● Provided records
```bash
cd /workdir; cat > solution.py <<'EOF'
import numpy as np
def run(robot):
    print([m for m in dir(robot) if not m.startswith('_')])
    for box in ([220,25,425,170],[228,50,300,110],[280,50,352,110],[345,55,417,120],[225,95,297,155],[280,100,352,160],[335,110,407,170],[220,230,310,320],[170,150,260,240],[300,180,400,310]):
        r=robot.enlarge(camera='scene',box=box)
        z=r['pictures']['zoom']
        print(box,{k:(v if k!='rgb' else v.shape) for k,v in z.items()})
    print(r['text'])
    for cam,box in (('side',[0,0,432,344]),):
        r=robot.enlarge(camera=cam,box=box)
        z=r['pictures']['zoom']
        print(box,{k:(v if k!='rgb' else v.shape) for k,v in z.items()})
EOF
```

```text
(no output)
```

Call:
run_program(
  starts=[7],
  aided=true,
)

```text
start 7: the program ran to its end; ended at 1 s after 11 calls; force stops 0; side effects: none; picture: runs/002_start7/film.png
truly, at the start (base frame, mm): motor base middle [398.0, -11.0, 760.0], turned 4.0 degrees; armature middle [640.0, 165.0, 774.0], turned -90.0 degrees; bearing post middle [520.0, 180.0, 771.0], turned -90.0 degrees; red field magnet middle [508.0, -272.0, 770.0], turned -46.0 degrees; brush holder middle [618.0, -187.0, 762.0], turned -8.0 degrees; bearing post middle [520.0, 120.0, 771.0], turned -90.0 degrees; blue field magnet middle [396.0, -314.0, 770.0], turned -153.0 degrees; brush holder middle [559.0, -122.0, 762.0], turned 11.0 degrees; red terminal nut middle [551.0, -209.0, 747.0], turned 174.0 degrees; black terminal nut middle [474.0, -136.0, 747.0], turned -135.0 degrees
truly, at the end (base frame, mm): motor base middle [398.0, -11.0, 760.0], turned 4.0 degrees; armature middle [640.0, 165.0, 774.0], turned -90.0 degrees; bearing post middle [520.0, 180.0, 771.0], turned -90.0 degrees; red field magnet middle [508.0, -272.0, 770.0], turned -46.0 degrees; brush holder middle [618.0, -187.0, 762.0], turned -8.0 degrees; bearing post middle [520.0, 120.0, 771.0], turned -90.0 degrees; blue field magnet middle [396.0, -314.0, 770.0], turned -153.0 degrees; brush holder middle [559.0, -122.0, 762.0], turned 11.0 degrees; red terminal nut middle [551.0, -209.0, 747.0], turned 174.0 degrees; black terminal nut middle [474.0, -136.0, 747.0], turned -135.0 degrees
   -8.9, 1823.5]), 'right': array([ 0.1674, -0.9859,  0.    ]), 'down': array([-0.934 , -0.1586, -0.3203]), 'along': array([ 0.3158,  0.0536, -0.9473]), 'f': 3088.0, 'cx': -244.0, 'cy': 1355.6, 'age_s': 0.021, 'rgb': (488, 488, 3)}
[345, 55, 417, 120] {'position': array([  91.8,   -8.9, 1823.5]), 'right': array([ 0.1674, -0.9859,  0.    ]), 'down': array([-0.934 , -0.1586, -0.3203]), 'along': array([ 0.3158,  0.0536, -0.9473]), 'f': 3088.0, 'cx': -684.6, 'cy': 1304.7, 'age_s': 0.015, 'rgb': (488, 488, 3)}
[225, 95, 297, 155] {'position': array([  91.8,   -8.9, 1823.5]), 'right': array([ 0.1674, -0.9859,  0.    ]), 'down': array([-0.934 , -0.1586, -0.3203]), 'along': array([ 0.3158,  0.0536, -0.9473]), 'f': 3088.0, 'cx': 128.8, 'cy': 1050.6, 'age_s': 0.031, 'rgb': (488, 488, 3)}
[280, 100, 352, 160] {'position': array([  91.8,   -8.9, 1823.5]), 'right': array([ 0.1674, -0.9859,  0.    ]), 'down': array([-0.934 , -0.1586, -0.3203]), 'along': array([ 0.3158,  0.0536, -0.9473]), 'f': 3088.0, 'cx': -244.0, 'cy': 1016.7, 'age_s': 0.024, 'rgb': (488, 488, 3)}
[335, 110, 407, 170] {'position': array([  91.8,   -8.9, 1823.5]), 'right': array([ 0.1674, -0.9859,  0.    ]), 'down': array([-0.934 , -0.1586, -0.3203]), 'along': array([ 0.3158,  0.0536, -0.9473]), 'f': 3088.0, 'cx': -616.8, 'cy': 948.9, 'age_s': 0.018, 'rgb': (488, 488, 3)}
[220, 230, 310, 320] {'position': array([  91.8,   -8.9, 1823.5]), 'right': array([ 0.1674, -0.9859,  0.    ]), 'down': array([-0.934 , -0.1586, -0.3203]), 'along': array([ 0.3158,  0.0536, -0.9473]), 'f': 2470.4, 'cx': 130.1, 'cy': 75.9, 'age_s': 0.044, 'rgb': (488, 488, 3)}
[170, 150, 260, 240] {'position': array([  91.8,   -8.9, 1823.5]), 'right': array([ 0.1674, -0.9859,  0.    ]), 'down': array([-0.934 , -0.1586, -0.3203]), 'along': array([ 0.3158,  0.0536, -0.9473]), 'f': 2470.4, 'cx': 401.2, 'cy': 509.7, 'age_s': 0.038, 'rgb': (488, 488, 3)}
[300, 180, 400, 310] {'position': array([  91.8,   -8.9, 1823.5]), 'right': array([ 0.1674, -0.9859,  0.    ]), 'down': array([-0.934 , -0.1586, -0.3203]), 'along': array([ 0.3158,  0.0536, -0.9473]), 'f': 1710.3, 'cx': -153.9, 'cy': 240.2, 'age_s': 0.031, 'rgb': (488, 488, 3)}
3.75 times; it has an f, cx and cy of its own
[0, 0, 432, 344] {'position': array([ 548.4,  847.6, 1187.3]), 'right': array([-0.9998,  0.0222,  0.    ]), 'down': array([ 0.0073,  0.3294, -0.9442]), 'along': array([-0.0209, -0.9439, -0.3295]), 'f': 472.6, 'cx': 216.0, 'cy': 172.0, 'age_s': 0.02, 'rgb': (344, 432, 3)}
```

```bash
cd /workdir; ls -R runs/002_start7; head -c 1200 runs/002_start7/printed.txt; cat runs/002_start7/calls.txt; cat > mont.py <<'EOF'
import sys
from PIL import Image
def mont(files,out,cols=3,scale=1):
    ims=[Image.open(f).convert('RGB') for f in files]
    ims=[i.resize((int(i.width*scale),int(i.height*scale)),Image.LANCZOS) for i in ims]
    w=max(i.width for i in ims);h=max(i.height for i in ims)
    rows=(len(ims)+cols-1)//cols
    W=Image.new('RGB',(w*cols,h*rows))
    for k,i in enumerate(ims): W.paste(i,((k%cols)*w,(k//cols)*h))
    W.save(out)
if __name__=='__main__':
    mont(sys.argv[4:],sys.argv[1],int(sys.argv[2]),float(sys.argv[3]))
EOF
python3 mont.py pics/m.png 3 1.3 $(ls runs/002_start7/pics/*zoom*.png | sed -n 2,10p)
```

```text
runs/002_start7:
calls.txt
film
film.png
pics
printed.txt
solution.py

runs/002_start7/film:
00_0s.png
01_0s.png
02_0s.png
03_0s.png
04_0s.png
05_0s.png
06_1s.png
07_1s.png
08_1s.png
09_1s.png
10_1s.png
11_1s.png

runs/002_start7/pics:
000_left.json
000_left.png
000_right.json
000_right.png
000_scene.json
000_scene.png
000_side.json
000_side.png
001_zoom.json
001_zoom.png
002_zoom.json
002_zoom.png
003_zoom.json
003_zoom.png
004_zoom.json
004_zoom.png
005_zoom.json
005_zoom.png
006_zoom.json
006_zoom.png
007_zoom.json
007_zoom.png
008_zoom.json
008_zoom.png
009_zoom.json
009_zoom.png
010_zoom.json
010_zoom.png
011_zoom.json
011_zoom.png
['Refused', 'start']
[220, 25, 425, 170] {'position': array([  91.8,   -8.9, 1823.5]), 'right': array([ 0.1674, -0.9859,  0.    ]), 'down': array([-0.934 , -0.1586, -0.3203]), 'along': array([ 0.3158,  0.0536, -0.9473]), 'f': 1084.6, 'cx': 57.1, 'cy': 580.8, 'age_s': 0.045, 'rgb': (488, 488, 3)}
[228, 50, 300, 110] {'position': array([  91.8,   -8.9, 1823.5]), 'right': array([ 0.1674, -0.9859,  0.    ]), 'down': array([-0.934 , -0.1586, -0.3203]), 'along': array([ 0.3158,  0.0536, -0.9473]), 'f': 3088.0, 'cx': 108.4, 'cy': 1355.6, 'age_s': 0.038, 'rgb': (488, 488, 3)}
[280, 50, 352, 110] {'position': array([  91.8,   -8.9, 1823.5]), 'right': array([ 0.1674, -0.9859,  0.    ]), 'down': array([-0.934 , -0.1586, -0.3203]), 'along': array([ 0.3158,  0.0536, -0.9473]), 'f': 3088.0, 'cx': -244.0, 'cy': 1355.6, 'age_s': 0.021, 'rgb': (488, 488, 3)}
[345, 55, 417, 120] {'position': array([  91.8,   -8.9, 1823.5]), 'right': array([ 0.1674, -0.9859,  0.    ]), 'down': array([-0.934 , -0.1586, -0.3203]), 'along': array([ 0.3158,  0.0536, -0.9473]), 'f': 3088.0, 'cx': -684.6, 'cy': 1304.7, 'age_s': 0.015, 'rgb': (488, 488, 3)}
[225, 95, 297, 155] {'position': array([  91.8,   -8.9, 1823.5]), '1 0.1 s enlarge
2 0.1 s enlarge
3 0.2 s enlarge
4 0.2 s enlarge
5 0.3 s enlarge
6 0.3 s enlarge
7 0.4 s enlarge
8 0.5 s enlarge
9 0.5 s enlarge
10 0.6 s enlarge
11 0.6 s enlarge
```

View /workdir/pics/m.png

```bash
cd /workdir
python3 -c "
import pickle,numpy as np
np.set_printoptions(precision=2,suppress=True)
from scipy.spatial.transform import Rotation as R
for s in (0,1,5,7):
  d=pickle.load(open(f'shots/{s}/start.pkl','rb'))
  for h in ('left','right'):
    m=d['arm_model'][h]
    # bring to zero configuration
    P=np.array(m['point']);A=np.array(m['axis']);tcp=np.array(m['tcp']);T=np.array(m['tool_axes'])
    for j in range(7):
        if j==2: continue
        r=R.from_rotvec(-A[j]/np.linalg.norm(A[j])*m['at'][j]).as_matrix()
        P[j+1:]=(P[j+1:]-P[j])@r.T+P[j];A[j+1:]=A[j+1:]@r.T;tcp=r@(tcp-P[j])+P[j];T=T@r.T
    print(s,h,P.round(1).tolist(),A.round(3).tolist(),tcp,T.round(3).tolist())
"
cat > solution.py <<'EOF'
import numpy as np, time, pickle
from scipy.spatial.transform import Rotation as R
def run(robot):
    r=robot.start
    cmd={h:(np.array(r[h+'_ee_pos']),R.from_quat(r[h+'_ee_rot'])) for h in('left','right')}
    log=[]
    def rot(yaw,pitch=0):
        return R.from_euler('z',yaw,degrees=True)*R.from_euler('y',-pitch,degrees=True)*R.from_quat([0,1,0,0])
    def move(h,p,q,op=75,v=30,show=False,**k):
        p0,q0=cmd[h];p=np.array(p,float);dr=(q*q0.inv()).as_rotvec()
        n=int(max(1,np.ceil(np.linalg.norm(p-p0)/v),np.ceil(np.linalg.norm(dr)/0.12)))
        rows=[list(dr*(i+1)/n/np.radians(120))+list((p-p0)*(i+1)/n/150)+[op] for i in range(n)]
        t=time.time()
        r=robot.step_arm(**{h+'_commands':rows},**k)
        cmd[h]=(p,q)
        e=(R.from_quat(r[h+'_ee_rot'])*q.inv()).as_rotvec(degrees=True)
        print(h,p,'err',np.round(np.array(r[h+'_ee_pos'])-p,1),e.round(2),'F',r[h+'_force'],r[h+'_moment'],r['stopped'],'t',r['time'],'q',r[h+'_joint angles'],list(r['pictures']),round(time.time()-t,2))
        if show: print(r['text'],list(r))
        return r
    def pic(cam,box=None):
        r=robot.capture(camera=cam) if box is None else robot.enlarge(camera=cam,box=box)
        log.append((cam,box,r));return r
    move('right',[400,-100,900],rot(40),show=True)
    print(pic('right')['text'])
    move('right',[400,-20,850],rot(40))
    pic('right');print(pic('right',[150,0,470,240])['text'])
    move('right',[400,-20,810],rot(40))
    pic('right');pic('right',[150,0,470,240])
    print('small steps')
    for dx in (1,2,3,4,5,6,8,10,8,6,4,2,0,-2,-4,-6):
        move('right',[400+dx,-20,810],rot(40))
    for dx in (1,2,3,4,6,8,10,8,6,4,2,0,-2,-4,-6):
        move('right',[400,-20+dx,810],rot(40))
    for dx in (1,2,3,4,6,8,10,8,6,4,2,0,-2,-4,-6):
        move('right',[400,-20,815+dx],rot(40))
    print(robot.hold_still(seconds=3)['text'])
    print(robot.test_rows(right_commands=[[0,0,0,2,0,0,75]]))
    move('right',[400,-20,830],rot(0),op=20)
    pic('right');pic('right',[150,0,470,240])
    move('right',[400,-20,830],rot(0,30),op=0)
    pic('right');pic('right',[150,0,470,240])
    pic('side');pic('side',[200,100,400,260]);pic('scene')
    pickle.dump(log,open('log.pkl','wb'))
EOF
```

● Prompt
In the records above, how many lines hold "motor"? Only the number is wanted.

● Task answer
2